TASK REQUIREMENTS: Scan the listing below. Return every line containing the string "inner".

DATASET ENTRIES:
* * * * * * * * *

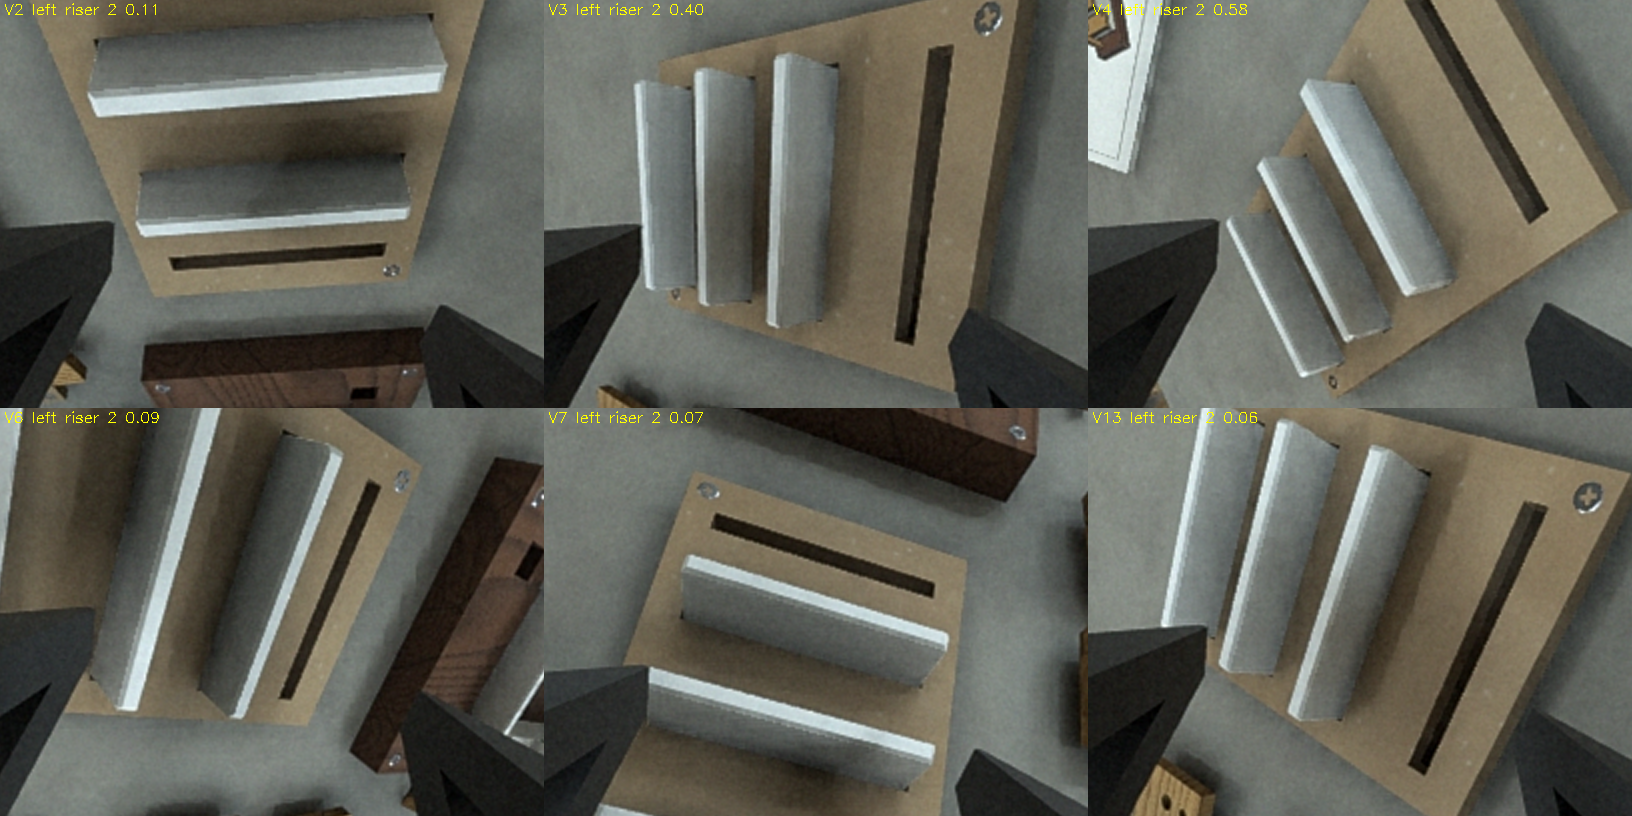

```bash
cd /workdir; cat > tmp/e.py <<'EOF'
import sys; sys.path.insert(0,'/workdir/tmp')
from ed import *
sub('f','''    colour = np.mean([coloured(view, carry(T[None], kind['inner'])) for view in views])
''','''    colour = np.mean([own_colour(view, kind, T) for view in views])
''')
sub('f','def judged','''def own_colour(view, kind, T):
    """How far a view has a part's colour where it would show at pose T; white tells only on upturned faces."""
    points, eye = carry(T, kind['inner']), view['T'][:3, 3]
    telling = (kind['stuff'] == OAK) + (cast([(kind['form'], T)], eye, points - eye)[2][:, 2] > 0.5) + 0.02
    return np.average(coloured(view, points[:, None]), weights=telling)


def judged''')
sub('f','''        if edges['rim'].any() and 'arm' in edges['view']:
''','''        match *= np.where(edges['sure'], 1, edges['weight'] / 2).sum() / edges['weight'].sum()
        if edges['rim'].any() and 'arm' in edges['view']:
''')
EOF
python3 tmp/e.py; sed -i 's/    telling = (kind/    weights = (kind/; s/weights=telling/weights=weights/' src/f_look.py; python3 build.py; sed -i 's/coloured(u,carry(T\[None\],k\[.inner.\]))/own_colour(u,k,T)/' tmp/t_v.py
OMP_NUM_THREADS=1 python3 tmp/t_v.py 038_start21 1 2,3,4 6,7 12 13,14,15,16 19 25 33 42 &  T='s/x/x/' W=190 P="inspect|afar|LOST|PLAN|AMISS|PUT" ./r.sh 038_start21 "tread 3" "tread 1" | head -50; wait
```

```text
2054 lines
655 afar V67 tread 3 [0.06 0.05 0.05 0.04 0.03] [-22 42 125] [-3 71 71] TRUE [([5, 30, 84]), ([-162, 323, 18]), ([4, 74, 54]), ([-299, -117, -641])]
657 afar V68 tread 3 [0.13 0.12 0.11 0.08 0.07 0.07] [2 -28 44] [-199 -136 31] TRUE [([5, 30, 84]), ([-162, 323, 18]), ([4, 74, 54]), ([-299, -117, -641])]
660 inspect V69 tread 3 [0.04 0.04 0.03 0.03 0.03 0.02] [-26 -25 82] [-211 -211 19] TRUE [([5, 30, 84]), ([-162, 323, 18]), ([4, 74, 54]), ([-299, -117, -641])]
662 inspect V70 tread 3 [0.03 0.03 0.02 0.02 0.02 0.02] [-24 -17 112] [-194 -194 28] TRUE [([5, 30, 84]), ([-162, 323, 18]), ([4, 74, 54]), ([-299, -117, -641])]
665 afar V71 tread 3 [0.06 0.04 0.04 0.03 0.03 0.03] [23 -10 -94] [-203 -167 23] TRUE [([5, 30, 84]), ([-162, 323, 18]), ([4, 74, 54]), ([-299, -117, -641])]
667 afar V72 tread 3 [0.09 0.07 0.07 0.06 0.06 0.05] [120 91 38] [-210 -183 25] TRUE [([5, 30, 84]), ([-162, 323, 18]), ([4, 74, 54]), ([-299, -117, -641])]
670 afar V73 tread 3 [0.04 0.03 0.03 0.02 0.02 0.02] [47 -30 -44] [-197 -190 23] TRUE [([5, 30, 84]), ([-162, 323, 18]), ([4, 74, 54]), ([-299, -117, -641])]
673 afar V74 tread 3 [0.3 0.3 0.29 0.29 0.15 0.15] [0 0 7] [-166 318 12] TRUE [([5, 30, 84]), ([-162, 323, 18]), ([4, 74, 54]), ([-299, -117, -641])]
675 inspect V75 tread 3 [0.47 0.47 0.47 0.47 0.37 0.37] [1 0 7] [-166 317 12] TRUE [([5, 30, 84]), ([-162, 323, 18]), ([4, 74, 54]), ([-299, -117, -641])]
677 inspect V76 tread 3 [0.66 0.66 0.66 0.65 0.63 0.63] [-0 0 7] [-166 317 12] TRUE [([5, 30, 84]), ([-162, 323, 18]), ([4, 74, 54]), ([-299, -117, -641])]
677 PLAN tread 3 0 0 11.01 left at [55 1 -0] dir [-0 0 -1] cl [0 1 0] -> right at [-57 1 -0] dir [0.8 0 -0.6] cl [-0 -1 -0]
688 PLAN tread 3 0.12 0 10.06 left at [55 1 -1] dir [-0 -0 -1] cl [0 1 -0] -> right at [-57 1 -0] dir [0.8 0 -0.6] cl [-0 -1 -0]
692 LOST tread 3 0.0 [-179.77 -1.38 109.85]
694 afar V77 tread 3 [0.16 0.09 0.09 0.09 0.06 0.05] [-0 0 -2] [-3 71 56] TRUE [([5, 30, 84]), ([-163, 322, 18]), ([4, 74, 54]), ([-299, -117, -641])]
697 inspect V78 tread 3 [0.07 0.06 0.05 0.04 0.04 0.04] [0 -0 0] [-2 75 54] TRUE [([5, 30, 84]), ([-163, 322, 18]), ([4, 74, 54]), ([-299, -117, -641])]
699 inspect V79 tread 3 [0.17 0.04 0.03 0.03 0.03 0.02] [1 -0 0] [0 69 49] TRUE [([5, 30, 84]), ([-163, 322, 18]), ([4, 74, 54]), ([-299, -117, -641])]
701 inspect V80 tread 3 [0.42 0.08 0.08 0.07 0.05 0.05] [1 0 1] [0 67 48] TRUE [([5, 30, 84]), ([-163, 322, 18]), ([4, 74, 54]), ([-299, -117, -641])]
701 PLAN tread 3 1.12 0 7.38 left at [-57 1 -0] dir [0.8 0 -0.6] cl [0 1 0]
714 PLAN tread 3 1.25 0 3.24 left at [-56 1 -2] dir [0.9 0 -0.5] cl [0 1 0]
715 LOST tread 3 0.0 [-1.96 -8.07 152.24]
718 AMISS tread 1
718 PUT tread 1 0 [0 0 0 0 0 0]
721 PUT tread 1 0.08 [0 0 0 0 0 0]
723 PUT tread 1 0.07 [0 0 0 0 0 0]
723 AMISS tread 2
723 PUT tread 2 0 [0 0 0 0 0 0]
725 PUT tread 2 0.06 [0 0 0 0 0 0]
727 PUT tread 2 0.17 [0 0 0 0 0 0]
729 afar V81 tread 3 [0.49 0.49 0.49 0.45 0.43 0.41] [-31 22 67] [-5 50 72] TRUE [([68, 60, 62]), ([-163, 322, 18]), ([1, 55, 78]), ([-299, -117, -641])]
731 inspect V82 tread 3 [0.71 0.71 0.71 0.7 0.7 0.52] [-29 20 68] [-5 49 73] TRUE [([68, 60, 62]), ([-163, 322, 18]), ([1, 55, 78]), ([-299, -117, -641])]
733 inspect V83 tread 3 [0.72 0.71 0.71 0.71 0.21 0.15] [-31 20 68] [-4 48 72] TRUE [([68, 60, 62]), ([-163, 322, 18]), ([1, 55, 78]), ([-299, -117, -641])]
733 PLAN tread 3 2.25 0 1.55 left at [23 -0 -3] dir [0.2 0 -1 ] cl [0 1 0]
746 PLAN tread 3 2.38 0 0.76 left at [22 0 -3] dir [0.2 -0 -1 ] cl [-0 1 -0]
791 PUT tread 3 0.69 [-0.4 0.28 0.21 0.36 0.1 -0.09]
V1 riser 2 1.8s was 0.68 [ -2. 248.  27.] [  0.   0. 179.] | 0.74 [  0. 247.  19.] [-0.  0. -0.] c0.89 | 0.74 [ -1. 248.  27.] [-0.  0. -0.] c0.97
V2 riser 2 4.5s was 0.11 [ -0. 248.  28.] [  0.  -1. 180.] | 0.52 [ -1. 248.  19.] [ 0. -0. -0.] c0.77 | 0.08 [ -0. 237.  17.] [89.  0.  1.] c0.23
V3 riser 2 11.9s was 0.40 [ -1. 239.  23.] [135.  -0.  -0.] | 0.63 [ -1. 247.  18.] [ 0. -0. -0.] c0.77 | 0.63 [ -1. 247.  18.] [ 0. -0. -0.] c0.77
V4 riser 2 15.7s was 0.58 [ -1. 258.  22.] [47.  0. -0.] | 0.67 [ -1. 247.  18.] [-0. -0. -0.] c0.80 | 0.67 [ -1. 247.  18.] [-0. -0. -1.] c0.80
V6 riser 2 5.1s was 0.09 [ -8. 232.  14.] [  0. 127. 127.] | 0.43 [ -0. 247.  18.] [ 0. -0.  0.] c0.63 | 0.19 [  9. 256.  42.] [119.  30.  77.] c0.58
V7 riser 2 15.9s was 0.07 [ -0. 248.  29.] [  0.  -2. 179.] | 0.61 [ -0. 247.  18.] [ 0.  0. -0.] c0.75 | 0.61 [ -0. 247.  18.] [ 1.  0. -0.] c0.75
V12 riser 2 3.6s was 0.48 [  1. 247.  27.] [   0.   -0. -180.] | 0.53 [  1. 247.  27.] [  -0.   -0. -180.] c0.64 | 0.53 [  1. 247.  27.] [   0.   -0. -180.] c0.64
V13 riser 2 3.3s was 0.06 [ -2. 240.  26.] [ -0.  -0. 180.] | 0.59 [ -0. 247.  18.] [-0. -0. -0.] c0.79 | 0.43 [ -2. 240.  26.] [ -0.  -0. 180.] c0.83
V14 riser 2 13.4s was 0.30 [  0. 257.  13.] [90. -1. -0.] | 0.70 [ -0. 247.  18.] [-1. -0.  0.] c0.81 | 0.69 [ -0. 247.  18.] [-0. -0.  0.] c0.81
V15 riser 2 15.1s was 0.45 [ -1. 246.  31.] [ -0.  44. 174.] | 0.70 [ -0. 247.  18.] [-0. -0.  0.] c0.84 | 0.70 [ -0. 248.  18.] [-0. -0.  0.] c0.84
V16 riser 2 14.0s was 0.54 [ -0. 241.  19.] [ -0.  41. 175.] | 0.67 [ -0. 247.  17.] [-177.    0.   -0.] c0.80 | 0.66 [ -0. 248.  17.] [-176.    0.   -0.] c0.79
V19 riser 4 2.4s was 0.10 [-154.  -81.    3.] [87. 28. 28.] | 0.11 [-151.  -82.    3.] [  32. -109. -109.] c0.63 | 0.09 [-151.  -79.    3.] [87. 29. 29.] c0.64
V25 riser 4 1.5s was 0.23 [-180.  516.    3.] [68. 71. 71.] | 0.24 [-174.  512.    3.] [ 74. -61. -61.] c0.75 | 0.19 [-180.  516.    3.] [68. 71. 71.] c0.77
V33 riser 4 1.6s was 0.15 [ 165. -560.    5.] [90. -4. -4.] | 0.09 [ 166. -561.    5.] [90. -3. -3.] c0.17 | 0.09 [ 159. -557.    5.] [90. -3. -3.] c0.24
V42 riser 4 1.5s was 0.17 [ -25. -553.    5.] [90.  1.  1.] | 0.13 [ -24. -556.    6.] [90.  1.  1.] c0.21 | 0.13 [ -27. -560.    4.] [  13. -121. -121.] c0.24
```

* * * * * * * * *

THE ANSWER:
sub('f','''    colour = np.mean([coloured(view, carry(T[None], kind['inner'])) for view in views])
    points, eye = carry(T, kind['inner']), view['T'][:3, 3]
python3 tmp/e.py; sed -i 's/    telling = (kind/    weights = (kind/; s/weights=telling/weights=weights/' src/f_look.py; python3 build.py; sed -i 's/coloured(u,carry(T\[None\],k\[.inner.\]))/own_colour(u,k,T)/' tmp/t_v.py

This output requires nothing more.